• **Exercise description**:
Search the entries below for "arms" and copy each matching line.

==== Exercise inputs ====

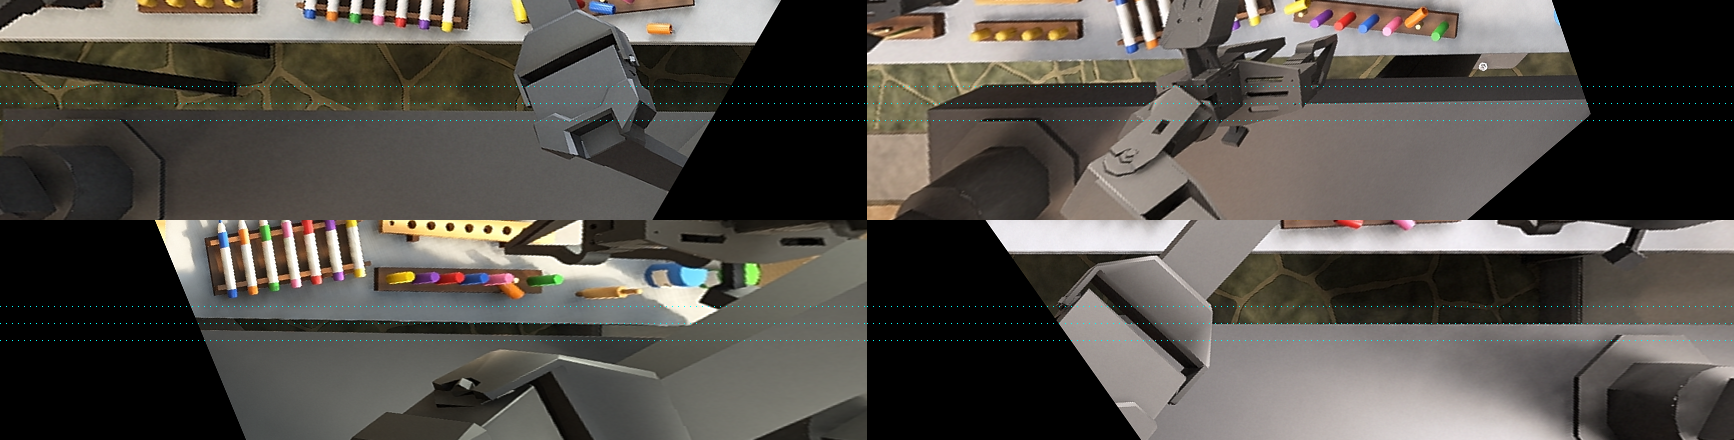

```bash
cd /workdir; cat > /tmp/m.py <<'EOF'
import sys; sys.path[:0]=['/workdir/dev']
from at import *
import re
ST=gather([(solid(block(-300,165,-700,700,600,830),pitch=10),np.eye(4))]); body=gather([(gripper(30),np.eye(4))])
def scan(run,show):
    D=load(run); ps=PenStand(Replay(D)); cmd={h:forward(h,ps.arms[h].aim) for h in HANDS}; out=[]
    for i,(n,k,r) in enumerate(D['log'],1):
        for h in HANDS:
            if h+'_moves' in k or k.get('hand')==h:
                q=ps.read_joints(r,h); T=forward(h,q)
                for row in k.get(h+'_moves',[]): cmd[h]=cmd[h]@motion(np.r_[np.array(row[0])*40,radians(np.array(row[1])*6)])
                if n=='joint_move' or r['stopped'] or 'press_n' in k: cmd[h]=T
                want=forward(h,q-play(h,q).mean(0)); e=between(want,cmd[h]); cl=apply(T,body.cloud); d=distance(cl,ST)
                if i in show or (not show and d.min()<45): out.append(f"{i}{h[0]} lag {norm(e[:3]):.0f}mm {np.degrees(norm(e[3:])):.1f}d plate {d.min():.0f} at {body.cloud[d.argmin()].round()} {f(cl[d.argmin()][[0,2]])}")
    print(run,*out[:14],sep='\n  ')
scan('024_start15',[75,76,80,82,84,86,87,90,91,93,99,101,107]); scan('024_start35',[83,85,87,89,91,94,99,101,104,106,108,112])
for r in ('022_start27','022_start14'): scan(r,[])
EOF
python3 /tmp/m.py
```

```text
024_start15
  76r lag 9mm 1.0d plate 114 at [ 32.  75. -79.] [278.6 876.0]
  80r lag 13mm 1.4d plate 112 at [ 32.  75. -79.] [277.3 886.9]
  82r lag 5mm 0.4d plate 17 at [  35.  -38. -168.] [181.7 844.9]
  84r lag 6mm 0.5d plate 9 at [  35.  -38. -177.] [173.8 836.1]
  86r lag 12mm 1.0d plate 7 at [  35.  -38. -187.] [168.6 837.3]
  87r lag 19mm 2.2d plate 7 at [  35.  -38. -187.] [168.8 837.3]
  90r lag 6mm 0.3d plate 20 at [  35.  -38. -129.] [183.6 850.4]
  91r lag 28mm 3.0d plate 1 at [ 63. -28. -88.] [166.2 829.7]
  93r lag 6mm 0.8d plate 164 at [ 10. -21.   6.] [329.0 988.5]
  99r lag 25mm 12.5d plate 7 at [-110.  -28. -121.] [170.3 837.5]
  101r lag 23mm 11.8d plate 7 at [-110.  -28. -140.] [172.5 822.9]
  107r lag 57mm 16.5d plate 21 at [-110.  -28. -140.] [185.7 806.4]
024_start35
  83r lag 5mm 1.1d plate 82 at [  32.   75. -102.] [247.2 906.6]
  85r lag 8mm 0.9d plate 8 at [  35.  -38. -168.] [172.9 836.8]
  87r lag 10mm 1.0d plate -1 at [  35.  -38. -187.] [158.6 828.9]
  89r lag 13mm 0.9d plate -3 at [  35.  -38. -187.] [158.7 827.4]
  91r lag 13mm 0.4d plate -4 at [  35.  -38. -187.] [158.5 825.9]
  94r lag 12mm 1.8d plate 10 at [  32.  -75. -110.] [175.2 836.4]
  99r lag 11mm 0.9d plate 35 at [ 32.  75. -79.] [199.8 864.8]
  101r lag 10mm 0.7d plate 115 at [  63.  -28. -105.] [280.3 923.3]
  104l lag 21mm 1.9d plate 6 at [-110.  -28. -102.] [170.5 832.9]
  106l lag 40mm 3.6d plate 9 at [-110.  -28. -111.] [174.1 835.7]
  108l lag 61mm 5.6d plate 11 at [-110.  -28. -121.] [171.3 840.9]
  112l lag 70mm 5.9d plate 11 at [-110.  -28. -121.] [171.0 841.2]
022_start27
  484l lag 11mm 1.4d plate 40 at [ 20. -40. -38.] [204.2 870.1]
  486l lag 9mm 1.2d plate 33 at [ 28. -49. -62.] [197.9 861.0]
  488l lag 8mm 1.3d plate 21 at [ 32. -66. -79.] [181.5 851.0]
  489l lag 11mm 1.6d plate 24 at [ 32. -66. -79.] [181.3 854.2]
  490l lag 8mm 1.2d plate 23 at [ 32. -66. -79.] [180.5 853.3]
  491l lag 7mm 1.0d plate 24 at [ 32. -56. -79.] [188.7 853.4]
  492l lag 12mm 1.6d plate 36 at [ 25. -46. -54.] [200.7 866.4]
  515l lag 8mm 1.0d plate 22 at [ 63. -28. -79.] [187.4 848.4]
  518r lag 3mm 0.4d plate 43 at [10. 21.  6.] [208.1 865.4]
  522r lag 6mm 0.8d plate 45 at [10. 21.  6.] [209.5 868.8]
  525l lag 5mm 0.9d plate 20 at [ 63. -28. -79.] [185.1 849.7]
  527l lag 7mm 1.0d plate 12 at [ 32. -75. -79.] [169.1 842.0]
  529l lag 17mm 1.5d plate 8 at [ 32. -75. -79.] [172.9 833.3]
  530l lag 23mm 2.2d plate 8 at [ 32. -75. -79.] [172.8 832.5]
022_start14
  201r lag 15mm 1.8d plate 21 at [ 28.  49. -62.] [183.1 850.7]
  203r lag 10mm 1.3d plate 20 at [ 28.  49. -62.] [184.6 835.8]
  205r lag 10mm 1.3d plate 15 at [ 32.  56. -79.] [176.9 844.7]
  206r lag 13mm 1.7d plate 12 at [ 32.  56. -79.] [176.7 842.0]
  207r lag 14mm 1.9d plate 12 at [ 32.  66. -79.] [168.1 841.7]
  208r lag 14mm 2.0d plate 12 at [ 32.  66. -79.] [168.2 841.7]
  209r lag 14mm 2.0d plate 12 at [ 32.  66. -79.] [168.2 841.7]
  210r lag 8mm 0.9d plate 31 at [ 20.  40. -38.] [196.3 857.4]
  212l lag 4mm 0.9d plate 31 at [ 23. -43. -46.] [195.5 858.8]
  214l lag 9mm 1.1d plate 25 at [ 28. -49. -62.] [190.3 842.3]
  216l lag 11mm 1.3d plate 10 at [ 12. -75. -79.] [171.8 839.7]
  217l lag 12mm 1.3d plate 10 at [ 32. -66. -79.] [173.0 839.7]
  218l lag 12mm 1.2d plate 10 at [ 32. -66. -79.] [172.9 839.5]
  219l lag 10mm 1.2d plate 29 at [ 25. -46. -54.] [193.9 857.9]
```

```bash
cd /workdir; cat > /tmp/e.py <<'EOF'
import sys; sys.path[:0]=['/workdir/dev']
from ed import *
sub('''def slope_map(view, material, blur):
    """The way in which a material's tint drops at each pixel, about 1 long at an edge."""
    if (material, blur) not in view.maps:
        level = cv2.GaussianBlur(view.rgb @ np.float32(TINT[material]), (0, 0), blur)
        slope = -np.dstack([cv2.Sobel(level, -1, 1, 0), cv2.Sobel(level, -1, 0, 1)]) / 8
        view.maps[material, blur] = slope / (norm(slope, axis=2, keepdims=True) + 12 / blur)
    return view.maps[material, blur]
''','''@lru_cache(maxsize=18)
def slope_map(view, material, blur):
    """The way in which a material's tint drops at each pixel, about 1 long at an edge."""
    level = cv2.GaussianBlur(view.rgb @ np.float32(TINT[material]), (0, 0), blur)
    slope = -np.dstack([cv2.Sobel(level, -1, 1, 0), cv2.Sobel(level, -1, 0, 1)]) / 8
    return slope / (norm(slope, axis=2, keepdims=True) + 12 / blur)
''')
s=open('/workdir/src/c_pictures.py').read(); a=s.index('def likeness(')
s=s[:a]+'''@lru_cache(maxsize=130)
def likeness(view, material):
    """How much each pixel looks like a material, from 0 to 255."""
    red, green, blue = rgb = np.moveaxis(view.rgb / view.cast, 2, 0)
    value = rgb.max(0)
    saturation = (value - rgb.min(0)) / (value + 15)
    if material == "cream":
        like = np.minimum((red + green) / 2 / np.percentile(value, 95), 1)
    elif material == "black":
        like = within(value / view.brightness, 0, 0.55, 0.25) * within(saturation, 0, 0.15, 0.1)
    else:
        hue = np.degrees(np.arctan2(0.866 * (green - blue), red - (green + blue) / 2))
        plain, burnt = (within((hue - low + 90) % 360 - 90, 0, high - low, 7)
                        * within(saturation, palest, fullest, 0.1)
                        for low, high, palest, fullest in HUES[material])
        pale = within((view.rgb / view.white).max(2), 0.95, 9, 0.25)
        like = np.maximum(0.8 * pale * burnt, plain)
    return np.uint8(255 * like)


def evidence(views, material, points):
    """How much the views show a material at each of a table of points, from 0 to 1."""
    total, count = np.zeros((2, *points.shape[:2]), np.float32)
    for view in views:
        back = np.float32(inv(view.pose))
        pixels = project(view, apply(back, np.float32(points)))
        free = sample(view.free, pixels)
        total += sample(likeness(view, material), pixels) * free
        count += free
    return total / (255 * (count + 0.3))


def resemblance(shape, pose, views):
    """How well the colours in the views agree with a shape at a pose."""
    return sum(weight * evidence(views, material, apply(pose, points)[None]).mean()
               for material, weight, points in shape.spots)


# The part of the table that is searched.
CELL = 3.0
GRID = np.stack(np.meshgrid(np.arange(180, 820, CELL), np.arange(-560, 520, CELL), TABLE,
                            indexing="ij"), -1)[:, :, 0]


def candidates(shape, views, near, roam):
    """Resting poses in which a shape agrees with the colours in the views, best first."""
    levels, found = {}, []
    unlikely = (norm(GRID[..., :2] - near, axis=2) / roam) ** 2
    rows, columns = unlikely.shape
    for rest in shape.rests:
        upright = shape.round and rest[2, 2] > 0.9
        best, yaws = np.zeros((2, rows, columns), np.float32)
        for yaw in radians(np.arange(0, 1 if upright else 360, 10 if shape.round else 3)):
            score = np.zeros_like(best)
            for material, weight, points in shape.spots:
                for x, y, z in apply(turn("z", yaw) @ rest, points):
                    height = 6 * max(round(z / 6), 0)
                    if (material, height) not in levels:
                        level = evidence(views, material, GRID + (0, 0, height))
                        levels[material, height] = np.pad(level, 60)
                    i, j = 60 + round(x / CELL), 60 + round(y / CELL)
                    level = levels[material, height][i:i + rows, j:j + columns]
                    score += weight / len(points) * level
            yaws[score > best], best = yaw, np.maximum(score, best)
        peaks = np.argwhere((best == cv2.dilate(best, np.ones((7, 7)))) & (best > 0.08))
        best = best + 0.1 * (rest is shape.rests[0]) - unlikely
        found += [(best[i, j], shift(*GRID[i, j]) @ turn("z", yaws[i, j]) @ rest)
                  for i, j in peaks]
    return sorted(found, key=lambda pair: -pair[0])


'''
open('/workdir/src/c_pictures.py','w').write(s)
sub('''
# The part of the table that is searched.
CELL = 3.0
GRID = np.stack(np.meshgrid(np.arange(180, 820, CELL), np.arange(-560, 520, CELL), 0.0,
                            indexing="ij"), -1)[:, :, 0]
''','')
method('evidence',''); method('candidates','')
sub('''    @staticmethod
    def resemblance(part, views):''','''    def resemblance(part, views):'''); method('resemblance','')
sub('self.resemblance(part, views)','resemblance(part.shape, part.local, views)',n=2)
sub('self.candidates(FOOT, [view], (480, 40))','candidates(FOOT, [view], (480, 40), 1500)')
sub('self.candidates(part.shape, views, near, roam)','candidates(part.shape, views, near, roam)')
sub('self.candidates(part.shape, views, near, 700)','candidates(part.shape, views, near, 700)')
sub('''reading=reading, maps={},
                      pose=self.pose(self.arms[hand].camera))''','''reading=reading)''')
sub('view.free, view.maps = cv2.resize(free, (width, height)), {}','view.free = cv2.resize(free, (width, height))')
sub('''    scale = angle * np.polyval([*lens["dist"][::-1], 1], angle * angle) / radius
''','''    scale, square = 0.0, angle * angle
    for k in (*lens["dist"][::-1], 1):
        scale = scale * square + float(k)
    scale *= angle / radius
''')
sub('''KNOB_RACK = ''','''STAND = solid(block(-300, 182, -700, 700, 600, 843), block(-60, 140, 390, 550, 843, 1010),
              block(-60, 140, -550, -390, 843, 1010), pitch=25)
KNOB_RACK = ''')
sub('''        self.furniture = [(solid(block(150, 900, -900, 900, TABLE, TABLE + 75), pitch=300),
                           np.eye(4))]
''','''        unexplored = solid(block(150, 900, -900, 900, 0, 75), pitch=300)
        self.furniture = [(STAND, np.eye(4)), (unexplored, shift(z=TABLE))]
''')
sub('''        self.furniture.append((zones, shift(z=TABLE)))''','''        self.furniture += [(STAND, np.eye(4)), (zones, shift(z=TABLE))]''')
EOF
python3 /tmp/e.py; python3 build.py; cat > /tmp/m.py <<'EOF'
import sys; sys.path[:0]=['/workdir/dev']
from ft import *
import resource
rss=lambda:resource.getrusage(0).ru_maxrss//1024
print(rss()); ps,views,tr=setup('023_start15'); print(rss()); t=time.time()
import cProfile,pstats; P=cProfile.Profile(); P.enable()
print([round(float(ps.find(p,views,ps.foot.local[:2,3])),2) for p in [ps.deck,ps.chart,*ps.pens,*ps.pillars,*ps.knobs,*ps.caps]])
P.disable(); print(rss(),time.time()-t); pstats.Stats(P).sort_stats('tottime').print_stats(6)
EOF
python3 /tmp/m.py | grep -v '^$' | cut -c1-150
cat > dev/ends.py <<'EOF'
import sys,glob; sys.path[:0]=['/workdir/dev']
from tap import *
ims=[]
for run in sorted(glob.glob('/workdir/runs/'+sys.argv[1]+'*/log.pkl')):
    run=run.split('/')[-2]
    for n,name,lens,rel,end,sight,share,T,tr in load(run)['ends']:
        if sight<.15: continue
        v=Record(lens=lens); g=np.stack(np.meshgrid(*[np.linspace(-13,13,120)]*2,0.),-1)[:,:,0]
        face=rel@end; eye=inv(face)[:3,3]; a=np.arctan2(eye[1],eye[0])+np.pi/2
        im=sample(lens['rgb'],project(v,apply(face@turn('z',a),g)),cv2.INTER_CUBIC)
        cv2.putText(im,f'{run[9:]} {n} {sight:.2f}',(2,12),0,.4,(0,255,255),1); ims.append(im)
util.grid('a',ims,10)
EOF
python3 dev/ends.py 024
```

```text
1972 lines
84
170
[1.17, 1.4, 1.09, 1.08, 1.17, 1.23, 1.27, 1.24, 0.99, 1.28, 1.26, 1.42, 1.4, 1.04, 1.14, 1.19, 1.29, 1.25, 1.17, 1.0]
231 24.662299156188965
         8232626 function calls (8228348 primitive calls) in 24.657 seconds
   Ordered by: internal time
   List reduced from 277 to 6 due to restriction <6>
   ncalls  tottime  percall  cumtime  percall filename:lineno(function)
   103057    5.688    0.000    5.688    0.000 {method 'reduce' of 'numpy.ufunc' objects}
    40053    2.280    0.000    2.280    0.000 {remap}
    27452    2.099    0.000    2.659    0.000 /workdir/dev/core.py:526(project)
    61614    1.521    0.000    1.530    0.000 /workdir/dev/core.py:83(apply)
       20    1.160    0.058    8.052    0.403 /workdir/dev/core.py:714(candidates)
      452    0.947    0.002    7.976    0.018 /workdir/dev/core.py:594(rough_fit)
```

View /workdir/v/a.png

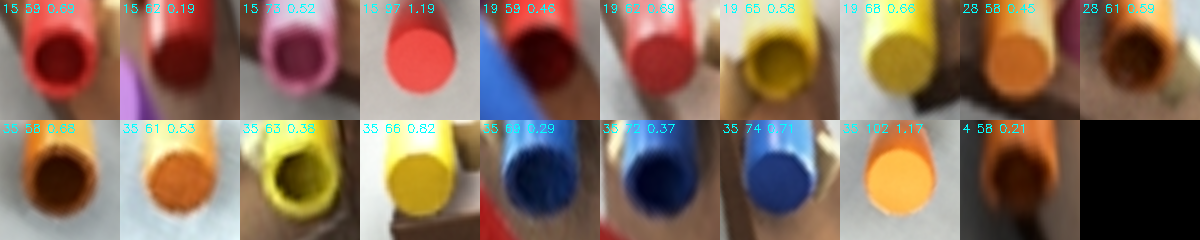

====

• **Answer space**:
    D=load(run); ps=PenStand(Replay(D)); cmd={h:forward(h,ps.arms[h].aim) for h in HANDS}; out=[]
                      pose=self.pose(self.arms[hand].camera))''','''reading=reading)''')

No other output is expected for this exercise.